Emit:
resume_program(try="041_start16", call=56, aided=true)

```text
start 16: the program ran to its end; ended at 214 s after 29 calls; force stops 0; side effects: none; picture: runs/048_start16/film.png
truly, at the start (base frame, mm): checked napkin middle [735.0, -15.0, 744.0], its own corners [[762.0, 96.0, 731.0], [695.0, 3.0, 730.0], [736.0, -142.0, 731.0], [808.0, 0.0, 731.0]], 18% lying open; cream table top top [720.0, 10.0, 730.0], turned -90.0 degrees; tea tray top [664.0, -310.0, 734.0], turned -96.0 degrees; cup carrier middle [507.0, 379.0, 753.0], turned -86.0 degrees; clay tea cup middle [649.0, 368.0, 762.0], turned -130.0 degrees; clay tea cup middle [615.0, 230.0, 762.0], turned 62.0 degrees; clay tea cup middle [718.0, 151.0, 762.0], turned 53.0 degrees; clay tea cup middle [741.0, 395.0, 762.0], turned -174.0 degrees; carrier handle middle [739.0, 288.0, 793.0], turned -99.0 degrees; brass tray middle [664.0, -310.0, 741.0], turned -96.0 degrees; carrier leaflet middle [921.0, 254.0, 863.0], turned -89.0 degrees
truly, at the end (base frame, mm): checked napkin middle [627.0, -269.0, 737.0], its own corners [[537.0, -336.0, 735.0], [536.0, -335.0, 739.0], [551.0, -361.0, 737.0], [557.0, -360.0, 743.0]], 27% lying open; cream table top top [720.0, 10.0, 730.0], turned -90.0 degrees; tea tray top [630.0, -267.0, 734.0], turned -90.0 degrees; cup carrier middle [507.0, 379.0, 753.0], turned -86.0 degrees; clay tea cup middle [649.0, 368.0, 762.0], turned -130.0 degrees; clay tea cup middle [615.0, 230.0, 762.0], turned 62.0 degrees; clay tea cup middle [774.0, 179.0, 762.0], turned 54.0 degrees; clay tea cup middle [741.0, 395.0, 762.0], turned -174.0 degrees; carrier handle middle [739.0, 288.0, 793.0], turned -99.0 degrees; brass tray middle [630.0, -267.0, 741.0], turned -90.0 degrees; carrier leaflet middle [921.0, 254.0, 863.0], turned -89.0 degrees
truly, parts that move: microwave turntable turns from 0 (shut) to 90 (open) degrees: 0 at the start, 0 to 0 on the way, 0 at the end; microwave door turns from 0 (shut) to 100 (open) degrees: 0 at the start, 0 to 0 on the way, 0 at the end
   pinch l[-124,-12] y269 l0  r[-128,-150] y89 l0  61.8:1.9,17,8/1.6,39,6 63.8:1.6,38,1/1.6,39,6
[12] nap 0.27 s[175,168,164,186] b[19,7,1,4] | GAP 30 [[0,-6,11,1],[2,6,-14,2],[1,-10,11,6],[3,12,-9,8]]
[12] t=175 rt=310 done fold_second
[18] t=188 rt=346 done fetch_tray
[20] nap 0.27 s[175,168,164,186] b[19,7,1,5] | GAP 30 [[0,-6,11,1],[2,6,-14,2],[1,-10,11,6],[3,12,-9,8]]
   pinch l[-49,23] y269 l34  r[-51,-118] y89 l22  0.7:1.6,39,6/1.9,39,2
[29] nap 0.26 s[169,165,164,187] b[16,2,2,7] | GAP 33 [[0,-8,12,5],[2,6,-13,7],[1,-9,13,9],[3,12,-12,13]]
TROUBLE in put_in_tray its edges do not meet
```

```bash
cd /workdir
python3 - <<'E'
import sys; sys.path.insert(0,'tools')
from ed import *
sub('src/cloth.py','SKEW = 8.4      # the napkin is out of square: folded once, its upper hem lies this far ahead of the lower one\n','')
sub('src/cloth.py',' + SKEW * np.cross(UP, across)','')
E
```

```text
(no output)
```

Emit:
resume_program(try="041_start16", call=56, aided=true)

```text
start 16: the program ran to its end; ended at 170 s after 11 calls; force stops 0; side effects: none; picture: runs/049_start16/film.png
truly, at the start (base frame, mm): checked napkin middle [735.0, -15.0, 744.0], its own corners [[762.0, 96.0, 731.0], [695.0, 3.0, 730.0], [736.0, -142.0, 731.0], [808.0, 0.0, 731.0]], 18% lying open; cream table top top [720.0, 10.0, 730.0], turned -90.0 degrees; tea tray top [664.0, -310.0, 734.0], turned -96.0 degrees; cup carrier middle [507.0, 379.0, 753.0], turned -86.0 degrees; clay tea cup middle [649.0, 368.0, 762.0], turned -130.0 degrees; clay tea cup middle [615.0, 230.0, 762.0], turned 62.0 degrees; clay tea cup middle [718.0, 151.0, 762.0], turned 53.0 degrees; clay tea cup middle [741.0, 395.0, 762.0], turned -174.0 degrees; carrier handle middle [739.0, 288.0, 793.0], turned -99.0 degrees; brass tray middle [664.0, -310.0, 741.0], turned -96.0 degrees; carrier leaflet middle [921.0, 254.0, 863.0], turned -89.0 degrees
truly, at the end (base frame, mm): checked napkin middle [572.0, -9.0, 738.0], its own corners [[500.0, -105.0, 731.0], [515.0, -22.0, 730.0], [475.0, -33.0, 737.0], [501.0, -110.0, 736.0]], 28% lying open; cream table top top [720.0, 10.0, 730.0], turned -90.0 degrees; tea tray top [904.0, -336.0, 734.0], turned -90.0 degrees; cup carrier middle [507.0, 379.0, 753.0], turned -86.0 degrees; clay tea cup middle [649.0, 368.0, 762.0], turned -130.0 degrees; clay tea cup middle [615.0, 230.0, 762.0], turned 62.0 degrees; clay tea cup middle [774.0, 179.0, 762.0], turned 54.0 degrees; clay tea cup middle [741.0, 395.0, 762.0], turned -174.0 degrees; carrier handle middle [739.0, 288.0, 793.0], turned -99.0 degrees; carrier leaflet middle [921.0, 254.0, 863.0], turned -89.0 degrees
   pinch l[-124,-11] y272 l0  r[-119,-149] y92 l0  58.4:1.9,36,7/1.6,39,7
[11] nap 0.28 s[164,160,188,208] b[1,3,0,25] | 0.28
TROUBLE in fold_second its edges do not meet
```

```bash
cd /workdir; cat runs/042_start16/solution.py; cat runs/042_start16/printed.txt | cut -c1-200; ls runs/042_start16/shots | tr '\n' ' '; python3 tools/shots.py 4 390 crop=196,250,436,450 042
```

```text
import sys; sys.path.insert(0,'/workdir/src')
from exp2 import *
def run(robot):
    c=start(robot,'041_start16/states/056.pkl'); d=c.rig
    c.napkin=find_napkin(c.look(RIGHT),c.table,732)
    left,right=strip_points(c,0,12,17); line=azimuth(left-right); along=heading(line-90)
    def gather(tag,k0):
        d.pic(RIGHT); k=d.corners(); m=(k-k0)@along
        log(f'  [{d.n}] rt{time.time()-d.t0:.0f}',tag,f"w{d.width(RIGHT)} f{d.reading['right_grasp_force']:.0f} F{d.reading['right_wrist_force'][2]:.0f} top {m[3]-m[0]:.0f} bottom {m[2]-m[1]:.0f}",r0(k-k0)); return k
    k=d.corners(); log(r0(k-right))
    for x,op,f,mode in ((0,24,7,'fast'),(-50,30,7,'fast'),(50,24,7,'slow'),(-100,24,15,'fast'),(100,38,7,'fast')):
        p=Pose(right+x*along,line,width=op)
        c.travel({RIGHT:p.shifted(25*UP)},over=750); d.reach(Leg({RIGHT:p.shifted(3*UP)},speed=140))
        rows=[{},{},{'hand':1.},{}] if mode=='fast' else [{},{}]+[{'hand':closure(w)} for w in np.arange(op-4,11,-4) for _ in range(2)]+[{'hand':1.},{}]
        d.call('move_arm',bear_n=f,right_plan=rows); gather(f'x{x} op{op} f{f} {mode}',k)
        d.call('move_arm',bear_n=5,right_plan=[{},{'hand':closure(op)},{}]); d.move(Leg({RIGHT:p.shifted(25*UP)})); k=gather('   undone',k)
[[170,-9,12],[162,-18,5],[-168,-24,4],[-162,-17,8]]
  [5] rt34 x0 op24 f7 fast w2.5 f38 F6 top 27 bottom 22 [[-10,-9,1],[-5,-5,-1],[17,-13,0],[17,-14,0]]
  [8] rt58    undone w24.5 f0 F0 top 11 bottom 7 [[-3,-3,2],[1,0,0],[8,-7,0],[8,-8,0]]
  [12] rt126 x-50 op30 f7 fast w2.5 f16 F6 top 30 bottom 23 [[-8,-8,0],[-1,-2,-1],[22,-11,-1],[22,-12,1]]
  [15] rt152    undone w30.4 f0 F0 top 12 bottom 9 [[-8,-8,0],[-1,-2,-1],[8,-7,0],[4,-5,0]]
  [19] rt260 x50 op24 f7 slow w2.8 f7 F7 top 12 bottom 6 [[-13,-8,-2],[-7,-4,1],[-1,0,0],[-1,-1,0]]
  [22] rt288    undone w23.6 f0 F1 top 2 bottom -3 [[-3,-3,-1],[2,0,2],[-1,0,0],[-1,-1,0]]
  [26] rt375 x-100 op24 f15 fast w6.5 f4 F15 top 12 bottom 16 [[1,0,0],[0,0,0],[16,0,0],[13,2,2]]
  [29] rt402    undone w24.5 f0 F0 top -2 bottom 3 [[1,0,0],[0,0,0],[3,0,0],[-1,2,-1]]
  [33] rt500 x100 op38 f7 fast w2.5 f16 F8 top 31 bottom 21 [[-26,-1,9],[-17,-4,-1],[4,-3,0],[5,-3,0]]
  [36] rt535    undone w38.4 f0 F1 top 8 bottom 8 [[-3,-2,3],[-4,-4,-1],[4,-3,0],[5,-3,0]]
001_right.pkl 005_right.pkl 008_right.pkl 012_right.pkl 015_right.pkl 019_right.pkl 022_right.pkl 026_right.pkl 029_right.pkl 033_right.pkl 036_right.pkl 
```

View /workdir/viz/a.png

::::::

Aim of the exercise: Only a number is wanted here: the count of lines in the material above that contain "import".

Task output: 4